We are currently performing an urgent review of a BRIP1 deletion (encompassing exon 8) and was wondering if you could help us understand the quality scores for SVs in gnomAD v4.1.0.
We believe our variant overlaps with structural variant: DEL_CHR17_69E6FF13, which has been called in 4/126092 total alleles sequenced in gnomAD SVs v4.1.0. But ¾ of these variant carriers have a genotye quality score of 0-5, please can you confirm if we can be confident with these calls or if these should be excluded from our allele frequency calculation? Note this variant has an overall filter of pass but we are concerned with these 3 calls.
This is currently making a huge difference as to whether we report our variant, so would really appreciate a response as soon as you can.
I checked this variant, and it turns out that the three samples with genotype quality (GQ) scores of 0–5 are all from PCR+ libraries, whereas the one sample with a high GQ score is from a PCR– library. I manually reviewed the depth profiles for all carriers and observed clear sequencing-depth support in the PCR– sample with high GQ. In addition, this sample also shows supporting evidence from paired-end and split-read signals, so I consider the deletion to be real for this carrier. However, the PCR+ samples with low GQ scores show questionable depth profiles. To be conservative, I would not treat their genotypes as manually validated.

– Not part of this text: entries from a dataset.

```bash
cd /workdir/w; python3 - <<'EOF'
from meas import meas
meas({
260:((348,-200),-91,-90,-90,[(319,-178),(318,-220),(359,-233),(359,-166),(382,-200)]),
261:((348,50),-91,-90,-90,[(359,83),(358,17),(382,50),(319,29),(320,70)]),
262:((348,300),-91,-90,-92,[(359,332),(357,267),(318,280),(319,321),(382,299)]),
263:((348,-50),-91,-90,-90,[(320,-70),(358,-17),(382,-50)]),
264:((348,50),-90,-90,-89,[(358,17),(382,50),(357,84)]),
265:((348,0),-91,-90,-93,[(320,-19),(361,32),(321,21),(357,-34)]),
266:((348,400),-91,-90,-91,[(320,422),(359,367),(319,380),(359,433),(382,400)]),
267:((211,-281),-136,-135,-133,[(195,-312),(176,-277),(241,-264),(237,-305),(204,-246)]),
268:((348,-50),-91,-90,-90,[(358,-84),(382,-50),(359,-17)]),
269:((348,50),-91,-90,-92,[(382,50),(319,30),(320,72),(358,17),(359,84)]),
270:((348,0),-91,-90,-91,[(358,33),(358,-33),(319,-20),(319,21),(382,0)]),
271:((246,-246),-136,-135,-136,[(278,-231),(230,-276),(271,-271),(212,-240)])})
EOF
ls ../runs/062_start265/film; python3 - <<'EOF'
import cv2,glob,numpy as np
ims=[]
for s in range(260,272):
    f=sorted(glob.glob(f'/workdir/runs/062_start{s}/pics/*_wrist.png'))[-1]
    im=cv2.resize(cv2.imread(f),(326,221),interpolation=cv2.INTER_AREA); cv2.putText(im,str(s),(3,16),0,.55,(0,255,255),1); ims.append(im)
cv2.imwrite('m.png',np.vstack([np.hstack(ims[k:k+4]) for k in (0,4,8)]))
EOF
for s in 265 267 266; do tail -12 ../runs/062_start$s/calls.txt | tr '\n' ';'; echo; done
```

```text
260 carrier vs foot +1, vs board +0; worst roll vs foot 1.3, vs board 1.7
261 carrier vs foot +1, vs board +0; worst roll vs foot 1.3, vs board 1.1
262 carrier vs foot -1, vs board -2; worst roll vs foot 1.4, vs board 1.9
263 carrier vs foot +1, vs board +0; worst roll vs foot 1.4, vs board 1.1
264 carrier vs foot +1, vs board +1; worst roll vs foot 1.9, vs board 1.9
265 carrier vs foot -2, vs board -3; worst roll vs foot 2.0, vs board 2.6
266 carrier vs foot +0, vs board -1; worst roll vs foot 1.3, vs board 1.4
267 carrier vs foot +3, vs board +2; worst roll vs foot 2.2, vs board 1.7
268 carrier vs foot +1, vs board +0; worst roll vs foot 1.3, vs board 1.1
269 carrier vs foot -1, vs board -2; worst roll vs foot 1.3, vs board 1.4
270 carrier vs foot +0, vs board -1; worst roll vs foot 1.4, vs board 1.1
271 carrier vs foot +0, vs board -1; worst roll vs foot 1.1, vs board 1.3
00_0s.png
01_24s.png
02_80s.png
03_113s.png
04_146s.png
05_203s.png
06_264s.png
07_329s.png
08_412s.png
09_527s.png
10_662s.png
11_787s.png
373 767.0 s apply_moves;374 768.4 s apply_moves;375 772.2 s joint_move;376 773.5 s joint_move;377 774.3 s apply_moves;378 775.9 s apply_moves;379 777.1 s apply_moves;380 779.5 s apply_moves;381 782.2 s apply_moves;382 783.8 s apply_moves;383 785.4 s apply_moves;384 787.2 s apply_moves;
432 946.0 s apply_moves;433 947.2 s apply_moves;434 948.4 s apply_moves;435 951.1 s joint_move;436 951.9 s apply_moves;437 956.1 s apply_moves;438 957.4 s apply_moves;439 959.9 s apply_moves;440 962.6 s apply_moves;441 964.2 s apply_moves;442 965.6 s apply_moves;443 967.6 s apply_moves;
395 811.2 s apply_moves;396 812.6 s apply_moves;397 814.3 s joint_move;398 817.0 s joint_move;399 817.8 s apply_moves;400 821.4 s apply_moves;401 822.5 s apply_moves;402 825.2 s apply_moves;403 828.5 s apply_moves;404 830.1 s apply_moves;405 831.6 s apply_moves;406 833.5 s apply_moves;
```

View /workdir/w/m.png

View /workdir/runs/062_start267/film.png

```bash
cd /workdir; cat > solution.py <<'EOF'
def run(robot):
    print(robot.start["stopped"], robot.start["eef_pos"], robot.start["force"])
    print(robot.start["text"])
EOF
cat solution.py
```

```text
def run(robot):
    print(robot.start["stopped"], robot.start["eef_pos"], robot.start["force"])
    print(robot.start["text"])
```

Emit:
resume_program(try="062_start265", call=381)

I also want to provide some context: this 5.3 kb deletion is above—but close to—our 5 kb size cutoff, above which our pipeline allows variants supported solely by sequencing depth to be retained as PASS if depth is the only evidence that supports the non-reference genotype. Unfortunately, depth profiles are generally much noisier in PCR+ libraries than in PCR– libraries, which leads to higher false-positive rates in PCR+ samples, particularly for relatively small CNVs in the 5–20 kb range.
I hope that helps, but please let me know if there are additional questions that I can help with.
Thank you for all the information- this has been really useful and I have relayed this to our senior scientists to review. I did raise this with our lead bioinformatician and his thoughts were similar, that he would be skeptical that these 3 poor quality calls are real.
One other thing that I am hoping you can confirm for this variant and for the gnomAD v4.1.0 SVs in general. Does this include UK Biobank data? Just trying to ascertain if we are able to determine if this variant is absent from the UK Biobank.